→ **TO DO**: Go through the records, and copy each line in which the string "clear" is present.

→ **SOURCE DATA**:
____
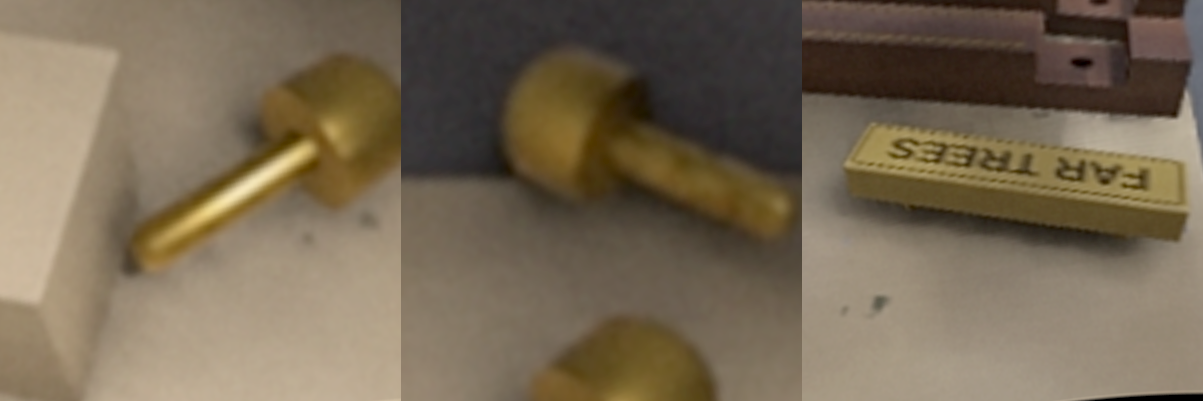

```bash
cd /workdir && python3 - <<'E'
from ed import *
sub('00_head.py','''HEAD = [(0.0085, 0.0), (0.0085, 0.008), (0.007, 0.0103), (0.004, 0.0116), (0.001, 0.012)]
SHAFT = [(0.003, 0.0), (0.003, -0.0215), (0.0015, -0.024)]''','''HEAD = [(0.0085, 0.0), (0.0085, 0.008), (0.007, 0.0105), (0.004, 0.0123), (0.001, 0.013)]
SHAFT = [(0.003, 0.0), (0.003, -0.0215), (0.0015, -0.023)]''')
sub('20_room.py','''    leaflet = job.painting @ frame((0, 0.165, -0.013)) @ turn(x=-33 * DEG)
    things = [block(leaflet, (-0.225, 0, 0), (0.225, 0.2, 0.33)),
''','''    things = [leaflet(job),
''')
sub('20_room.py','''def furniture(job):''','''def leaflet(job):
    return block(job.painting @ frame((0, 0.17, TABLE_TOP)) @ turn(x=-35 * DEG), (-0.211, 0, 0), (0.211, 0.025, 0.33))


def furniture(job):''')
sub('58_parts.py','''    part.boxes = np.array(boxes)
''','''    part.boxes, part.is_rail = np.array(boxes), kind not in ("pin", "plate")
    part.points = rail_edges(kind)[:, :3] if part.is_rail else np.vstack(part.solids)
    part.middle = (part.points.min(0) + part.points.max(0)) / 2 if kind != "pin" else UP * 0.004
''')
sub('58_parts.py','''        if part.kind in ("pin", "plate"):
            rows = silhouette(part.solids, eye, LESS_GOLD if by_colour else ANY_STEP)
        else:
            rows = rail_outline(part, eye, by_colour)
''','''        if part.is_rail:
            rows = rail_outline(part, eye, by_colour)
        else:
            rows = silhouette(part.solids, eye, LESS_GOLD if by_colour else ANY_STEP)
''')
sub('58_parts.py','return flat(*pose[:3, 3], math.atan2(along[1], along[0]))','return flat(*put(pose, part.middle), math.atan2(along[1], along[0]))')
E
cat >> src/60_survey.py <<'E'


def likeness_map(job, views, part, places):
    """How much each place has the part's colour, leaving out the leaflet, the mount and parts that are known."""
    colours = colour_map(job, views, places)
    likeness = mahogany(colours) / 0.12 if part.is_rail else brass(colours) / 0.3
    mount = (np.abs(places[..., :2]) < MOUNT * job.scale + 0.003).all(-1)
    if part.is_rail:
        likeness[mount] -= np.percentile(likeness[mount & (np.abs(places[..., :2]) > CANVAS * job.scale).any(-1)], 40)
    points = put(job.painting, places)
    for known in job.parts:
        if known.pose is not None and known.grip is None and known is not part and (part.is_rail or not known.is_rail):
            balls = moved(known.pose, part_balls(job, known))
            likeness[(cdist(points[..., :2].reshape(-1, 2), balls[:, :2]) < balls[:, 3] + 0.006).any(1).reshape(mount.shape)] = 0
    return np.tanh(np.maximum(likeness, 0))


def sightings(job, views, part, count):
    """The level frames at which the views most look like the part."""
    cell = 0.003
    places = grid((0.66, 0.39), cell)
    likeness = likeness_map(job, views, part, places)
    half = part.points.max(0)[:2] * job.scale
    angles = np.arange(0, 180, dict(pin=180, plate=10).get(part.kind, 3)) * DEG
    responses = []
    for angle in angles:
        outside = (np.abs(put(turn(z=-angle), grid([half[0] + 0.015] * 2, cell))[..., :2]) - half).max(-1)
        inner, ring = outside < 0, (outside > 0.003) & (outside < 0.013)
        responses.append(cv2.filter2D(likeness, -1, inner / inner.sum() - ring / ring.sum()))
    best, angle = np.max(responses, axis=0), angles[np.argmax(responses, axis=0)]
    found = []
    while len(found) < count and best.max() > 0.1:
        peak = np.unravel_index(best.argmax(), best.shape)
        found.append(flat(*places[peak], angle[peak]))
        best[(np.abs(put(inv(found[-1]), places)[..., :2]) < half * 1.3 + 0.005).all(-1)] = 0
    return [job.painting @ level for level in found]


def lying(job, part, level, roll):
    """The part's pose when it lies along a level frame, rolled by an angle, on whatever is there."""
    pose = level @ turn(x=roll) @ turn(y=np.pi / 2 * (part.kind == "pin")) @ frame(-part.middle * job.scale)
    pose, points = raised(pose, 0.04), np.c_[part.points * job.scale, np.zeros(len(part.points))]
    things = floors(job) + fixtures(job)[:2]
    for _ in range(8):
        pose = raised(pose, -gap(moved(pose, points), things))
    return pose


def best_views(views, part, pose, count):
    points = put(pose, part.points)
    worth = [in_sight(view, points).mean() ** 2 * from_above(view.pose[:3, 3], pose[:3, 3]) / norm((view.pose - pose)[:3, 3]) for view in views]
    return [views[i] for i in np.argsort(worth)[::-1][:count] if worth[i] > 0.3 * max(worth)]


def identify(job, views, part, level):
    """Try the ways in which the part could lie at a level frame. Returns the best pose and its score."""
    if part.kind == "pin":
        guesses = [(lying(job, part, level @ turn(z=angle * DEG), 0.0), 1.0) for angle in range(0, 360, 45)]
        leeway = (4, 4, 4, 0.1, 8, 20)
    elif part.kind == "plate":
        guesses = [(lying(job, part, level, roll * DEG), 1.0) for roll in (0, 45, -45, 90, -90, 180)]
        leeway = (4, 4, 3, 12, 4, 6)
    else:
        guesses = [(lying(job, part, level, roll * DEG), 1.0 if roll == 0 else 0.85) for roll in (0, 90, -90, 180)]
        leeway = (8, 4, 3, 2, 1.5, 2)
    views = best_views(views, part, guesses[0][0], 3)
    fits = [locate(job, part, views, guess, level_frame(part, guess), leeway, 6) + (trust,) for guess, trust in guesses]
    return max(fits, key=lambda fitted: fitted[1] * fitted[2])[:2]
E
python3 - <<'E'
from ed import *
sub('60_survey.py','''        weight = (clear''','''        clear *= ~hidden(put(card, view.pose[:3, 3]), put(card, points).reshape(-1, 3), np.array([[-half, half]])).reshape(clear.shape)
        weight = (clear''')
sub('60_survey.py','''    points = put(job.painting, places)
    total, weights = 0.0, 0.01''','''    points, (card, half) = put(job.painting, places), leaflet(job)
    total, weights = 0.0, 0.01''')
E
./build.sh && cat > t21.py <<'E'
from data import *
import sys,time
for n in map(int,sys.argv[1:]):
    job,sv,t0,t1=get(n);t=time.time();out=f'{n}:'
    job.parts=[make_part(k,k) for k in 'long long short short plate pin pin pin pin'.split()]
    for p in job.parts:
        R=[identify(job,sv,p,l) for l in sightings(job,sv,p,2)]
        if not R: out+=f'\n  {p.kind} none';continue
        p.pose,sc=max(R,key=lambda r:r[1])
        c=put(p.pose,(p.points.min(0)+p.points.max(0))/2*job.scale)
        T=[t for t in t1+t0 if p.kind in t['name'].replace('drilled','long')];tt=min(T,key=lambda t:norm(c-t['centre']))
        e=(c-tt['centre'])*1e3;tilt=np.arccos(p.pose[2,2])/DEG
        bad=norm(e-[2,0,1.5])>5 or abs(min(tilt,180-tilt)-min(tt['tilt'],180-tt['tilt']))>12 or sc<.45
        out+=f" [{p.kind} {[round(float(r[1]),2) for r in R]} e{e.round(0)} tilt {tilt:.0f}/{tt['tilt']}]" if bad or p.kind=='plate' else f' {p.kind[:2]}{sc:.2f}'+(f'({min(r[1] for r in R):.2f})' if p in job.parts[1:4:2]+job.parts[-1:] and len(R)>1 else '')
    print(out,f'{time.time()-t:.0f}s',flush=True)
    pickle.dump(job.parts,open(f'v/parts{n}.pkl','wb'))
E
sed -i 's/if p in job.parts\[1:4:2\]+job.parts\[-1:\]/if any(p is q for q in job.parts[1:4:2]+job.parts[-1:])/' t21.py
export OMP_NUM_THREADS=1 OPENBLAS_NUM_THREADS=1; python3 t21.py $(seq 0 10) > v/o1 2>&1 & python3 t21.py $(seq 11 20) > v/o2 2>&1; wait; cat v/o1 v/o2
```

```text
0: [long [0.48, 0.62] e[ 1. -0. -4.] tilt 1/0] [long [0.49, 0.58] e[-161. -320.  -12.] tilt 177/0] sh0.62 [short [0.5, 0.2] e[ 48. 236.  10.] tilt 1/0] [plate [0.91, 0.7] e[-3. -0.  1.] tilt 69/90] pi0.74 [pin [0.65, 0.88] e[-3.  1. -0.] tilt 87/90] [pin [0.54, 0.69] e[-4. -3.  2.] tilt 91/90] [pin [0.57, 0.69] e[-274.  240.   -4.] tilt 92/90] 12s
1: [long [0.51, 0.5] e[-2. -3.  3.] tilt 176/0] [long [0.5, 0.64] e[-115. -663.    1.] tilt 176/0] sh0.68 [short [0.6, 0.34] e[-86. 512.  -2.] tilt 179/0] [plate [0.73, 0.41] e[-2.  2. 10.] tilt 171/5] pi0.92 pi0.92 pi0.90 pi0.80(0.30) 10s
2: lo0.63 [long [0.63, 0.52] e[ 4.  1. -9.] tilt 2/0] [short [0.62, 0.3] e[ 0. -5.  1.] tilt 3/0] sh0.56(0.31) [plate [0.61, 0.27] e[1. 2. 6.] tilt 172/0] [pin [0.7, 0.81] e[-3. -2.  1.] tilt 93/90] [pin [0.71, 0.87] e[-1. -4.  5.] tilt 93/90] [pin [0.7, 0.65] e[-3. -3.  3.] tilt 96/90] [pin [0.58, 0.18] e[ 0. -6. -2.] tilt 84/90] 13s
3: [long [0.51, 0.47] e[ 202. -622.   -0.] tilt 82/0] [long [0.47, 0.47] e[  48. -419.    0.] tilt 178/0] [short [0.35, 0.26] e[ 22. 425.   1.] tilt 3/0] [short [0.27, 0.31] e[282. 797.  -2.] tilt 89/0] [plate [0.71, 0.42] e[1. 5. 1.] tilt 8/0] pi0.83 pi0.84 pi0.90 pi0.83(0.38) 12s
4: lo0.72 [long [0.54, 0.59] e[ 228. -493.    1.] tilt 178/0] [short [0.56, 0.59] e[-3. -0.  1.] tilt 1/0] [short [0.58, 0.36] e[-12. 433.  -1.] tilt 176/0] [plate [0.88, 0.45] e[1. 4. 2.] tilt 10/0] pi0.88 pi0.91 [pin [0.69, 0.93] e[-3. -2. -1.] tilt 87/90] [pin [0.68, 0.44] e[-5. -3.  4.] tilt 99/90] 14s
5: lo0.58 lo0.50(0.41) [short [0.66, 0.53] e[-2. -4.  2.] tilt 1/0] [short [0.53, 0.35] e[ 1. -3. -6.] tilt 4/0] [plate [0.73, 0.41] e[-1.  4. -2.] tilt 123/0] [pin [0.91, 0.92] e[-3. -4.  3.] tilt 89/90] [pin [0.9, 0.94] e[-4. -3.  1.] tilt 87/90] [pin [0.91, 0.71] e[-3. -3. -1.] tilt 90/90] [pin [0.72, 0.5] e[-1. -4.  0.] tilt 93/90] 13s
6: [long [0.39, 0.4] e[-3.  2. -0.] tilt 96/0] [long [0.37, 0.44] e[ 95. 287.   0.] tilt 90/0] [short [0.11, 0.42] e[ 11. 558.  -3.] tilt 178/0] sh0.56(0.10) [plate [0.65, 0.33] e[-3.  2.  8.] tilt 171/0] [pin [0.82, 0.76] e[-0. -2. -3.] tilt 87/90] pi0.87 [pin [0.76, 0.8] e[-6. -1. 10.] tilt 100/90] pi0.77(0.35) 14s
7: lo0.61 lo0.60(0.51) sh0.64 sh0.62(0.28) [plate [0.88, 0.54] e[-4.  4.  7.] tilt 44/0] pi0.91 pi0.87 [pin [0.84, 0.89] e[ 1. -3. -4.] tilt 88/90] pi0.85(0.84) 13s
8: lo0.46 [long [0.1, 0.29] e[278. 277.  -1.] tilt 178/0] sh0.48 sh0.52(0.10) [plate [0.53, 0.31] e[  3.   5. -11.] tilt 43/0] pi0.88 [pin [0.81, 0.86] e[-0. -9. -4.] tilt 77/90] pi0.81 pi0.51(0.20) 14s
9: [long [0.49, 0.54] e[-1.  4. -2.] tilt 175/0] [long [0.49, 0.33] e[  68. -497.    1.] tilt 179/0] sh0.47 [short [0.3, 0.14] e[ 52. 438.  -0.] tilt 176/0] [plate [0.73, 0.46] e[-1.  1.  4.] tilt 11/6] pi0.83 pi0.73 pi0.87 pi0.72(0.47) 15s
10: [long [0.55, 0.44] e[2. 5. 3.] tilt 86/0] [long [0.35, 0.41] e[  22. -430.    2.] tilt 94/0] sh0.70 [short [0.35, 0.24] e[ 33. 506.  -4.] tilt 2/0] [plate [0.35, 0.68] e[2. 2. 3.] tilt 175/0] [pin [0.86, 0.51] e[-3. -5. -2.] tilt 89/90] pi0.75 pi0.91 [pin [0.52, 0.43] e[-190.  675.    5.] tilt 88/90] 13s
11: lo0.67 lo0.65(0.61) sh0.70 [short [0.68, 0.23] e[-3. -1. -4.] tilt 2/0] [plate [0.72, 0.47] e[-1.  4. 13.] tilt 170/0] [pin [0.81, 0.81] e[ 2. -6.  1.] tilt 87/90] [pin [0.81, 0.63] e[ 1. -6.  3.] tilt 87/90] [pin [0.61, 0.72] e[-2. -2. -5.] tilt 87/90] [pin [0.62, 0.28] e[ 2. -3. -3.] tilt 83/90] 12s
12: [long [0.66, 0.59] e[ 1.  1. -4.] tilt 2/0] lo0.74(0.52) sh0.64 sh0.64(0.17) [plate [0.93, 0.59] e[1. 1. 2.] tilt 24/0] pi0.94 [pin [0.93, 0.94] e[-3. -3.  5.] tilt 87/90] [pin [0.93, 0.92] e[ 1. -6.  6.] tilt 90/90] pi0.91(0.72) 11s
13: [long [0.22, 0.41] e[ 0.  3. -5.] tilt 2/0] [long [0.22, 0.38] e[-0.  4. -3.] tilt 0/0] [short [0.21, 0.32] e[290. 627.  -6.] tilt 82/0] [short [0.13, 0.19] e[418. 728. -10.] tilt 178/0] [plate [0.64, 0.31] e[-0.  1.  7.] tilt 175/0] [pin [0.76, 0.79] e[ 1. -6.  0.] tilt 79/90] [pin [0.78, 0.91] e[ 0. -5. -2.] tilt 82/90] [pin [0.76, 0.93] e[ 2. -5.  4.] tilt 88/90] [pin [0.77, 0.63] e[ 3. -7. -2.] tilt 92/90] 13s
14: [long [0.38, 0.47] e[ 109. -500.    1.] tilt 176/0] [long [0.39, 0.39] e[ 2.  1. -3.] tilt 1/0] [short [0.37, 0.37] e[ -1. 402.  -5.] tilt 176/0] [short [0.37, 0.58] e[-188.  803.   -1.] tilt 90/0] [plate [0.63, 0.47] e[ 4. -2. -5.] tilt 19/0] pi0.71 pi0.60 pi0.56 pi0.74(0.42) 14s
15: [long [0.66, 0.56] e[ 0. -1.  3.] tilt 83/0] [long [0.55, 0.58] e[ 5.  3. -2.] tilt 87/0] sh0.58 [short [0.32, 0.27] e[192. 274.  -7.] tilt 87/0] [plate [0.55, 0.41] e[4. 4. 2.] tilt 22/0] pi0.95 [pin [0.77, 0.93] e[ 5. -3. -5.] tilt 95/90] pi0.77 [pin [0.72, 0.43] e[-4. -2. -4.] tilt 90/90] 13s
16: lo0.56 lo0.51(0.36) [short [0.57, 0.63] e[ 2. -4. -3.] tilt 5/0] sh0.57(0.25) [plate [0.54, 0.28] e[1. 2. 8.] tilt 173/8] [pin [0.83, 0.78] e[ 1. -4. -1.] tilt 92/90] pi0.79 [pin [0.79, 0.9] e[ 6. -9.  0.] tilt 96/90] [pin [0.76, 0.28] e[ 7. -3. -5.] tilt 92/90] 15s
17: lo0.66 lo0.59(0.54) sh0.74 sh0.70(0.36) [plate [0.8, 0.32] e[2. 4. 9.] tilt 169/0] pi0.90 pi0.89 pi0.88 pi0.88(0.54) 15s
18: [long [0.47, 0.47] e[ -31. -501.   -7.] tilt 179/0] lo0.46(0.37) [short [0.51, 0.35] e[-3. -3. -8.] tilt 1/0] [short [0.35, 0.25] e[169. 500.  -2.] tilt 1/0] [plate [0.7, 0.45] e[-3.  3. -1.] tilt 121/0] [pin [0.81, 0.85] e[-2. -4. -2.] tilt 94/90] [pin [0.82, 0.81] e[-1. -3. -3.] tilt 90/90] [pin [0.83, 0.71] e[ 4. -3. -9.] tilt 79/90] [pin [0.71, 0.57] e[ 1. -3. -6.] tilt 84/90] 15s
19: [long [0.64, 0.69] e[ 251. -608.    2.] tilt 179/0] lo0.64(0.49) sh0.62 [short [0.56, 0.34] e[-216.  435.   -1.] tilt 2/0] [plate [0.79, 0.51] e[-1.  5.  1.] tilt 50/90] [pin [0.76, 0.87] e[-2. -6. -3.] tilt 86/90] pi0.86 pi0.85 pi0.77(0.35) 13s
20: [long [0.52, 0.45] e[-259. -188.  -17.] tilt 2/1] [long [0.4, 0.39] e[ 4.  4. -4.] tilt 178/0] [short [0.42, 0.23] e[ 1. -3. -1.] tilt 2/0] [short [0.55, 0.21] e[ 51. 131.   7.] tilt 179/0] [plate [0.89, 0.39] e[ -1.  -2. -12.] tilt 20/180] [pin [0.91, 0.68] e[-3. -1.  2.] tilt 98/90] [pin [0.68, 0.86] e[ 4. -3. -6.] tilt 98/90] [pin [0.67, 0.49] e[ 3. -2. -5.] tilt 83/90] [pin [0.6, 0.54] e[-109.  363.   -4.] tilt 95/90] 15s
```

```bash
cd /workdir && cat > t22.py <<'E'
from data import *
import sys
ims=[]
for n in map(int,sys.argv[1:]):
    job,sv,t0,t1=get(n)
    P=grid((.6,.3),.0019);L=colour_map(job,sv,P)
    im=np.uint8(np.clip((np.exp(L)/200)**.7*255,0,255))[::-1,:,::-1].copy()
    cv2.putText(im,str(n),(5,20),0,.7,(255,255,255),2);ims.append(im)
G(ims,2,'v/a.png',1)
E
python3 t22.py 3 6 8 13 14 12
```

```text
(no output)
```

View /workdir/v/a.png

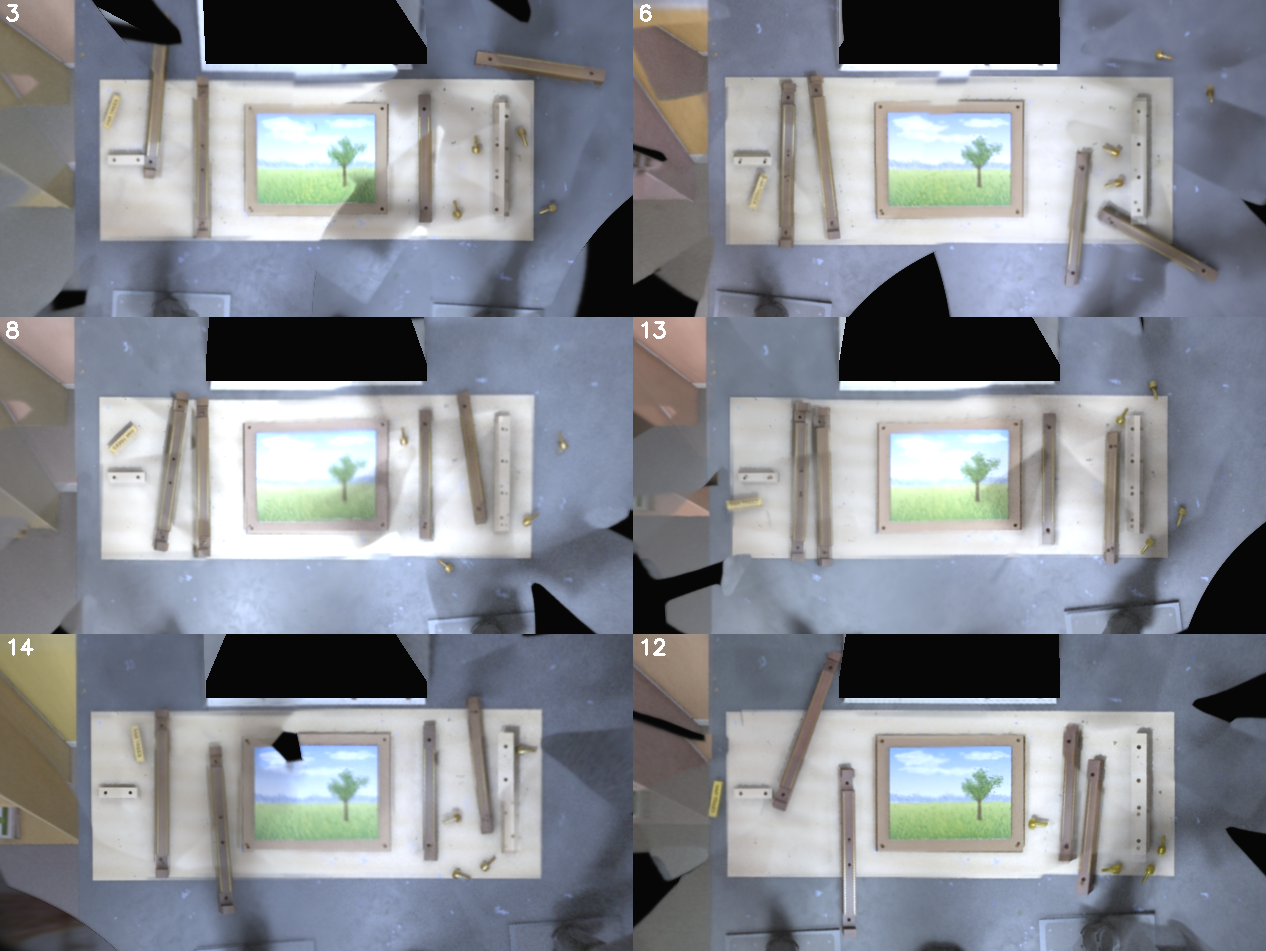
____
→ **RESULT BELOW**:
sub('60_survey.py','''        weight = (clear''','''        clear *= ~hidden(put(card, view.pose[:3, 3]), put(card, points).reshape(-1, 3), np.array([[-half, half]])).reshape(clear.shape)
        weight = (clear''')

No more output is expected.